Мой отец? Амстердам-Север, своя парикмахерская.
Прямо в Амстердаме, ничего себе. Так ты там родился?
Леннокс кивает. Жили мы в комнатах прямо над ней. Называлась «Стриж».
Стриж?
От слова «стричь». Тот, кто стрижет, – «стриж». Отец любил всякие головоломки, шарады и игру слов. Со «стрижом» получилось не очень удачно, приходилось всем объяснять. Полрайона думало, что это у нас фамилия такая. Сын парикмахера Стрижа – так меня все называли. Отец видел в этом бесплатную рекламу. Главное, чтобы о тебе говорили. В углу салона был такой люк, куда скидывали все состриженные волосы. Каждую субботу – тут Леннокс повышает голос, как будто сейчас вдруг потребовалось перекричать мотор, – я должен был помогать отцу. Сестру не заставляли, а меня да. Может быть, потому что салон был мужской. Или потому, что отец не хотел, чтобы клиенты пялились на мою сестру в зеркало. Ты ее никогда не видел, но она была красавица. Да и сейчас, наверное, красавица.
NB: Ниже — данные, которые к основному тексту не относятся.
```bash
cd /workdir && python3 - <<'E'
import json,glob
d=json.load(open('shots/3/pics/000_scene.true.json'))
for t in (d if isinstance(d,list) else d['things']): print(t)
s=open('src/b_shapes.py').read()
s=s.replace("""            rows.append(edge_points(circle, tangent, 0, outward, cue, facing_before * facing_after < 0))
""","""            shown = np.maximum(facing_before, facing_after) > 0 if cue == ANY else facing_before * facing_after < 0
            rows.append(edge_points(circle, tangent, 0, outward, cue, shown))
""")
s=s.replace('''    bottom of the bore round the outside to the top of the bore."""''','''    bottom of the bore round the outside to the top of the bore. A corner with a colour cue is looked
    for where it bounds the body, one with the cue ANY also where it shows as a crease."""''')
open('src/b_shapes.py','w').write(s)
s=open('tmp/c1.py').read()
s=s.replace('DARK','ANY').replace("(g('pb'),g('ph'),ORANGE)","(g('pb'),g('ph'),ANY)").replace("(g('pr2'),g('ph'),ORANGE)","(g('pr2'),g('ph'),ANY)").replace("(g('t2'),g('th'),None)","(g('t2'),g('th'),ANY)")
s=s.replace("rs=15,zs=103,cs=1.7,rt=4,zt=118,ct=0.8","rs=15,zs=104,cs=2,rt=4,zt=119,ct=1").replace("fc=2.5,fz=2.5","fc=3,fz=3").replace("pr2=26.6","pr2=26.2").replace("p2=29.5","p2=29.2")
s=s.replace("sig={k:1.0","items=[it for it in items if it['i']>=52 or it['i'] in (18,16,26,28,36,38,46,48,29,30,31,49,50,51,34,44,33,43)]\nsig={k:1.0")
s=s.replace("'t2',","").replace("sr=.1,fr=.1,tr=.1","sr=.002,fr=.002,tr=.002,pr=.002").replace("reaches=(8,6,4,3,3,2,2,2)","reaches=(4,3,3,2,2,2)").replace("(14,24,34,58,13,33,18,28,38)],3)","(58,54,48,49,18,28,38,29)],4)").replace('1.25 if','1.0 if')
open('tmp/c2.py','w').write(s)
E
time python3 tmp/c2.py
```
А может, отец хотел передать мне парикмахерскую, когда я вырасту; ну, если так, то ничего у него не вышло. Так вот, по субботам мне нужно было мягкой шваброй сметать волосы в люк. Он открывался при помощи прикрепленной к стене цепи. И вот туда, в темноту, нужно было их смести. Там, внизу, было темно, вообще ничего не разглядеть, а наклоняться над люком я боялся: так и провалиться недолго. Я тогда еще совсем маленький был.
Сколько тебе было?
Шесть, семь, типа того. Маленький, короче. Люк был страшный. И непонятно, куда потом девались все эти волосы. До сих пор этого не знаю. Может, за ними кто-то приезжал и где-то с задней стороны дома была дверь, ведущая в тот подвал, или, может, специальная волосовозка приезжала за ними раз в какое-то время и как-то отсасывала их оттуда? Сколько было места в подвале, я тоже не знаю. Может, там скапливались волосы целых поколений жителей Севера, и нижние слои потихоньку распадались, там были волосы давно умерших мужчин. Когда однажды мне пришло в голову, что в люк попадали волосы одних и тех же людей, мне стало интересно, пытаются ли они друг друга найти; чего только я не придумывал про эти волосы. А потом я прочитал в «Дональд Даке» о лунатиках и стал бояться засыпать, стал бояться случайно прийти во сне к люку, потянуть за цепь и упасть в него, я бы тогда свалился на эту волосяную кучу, вроде мягкую и пружинистую, но на самом деле жесткую и колючую, с этим тошнотворным, хоть и слабоуловимым запахом старых волос, и я бы проваливался все ниже, слой за слоем, до самого дна, и задохнулся бы от мужских волос во рту и горле. Вот ведь черт… вот ведь черт, этот гребаный люк…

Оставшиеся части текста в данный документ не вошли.